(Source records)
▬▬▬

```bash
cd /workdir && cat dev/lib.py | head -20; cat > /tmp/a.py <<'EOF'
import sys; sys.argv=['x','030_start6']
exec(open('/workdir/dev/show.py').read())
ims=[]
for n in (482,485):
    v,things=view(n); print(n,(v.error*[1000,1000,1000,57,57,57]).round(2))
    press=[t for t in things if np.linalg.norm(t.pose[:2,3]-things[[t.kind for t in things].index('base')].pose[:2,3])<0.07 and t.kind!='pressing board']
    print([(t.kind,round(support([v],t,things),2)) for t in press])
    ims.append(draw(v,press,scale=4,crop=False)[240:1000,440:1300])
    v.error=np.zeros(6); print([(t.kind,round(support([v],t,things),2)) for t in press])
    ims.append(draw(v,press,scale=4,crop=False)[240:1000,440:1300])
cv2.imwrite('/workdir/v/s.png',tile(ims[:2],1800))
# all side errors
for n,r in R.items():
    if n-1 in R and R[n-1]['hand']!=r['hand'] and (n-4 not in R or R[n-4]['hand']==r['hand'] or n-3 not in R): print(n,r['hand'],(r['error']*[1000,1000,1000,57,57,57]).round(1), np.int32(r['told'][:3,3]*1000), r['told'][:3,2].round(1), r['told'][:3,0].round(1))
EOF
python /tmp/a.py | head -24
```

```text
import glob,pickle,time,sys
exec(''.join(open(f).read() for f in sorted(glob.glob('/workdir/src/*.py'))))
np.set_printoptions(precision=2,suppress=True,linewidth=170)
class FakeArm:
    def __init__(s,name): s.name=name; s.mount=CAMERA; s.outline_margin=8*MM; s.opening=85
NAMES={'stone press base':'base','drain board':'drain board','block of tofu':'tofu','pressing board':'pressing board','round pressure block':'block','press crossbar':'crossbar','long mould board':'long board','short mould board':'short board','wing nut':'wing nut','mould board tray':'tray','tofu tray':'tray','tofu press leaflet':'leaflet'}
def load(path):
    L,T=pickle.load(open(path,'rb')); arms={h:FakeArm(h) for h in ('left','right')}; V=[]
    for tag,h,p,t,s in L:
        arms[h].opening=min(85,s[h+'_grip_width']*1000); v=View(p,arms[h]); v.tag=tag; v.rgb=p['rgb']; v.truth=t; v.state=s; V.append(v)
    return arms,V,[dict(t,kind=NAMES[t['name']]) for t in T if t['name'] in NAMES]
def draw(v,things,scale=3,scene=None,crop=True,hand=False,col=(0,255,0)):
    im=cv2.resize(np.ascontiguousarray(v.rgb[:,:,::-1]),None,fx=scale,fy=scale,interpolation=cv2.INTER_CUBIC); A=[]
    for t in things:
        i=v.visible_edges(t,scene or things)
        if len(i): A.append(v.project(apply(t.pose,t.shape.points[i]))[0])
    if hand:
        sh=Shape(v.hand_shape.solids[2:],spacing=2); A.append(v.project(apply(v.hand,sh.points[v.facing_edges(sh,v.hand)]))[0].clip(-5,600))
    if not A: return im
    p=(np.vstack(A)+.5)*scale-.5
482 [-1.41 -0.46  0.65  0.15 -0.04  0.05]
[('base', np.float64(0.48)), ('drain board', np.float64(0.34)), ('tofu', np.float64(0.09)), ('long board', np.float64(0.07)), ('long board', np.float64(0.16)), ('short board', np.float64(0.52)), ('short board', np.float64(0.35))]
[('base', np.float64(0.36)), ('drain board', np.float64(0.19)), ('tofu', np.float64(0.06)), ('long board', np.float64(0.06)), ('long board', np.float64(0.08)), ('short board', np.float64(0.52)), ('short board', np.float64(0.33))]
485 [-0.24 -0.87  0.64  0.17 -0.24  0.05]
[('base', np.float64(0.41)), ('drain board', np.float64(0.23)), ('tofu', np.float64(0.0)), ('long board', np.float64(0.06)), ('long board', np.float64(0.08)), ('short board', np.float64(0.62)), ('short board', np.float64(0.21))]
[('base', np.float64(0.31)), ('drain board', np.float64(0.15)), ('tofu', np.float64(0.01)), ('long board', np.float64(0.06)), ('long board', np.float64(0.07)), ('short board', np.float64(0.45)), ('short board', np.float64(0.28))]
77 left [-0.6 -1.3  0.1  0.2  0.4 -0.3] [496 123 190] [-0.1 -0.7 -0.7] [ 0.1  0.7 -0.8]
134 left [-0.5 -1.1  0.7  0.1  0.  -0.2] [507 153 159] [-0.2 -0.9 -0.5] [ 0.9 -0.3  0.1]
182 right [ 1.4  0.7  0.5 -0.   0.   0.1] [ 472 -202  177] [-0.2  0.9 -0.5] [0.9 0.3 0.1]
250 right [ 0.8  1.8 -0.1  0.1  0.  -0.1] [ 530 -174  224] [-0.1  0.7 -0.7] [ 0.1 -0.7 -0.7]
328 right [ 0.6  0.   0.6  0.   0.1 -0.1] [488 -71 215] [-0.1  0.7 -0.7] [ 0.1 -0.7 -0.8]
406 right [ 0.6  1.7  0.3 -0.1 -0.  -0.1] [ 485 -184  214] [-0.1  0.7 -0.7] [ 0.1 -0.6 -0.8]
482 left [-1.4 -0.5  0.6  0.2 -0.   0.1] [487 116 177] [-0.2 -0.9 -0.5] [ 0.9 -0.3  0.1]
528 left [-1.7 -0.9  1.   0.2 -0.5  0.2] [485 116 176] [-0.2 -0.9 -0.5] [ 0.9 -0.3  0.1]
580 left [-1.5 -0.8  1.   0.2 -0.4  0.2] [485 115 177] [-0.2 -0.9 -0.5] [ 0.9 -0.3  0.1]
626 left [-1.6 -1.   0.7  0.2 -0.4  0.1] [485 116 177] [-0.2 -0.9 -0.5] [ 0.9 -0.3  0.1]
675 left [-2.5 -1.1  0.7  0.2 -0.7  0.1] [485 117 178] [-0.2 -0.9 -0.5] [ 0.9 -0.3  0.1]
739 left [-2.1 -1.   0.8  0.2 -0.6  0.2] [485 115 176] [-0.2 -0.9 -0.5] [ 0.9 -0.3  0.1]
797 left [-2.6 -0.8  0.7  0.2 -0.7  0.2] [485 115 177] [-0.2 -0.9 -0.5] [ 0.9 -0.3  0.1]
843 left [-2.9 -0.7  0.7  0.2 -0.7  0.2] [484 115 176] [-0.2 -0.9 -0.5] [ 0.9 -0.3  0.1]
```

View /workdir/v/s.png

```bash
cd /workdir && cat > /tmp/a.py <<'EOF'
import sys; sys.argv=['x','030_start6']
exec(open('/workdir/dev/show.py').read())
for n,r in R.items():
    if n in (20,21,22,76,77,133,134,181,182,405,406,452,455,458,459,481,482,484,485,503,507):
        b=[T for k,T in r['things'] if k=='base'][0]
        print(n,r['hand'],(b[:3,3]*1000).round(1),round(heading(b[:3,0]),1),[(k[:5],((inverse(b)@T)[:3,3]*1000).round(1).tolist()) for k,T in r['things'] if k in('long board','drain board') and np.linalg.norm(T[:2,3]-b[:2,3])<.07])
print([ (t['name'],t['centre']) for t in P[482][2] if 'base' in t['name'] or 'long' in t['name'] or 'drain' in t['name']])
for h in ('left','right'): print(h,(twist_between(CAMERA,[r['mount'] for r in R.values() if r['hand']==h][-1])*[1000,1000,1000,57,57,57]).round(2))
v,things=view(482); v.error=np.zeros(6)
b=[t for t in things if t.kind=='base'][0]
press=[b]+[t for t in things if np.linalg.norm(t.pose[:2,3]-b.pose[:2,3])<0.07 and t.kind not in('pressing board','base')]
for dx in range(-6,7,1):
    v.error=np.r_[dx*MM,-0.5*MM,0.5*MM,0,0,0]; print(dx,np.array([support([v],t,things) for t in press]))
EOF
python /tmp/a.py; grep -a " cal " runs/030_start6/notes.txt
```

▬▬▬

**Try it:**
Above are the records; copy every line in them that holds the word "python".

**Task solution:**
python /tmp/a.py | head -24
python /tmp/a.py; grep -a " cal " runs/030_start6/notes.txt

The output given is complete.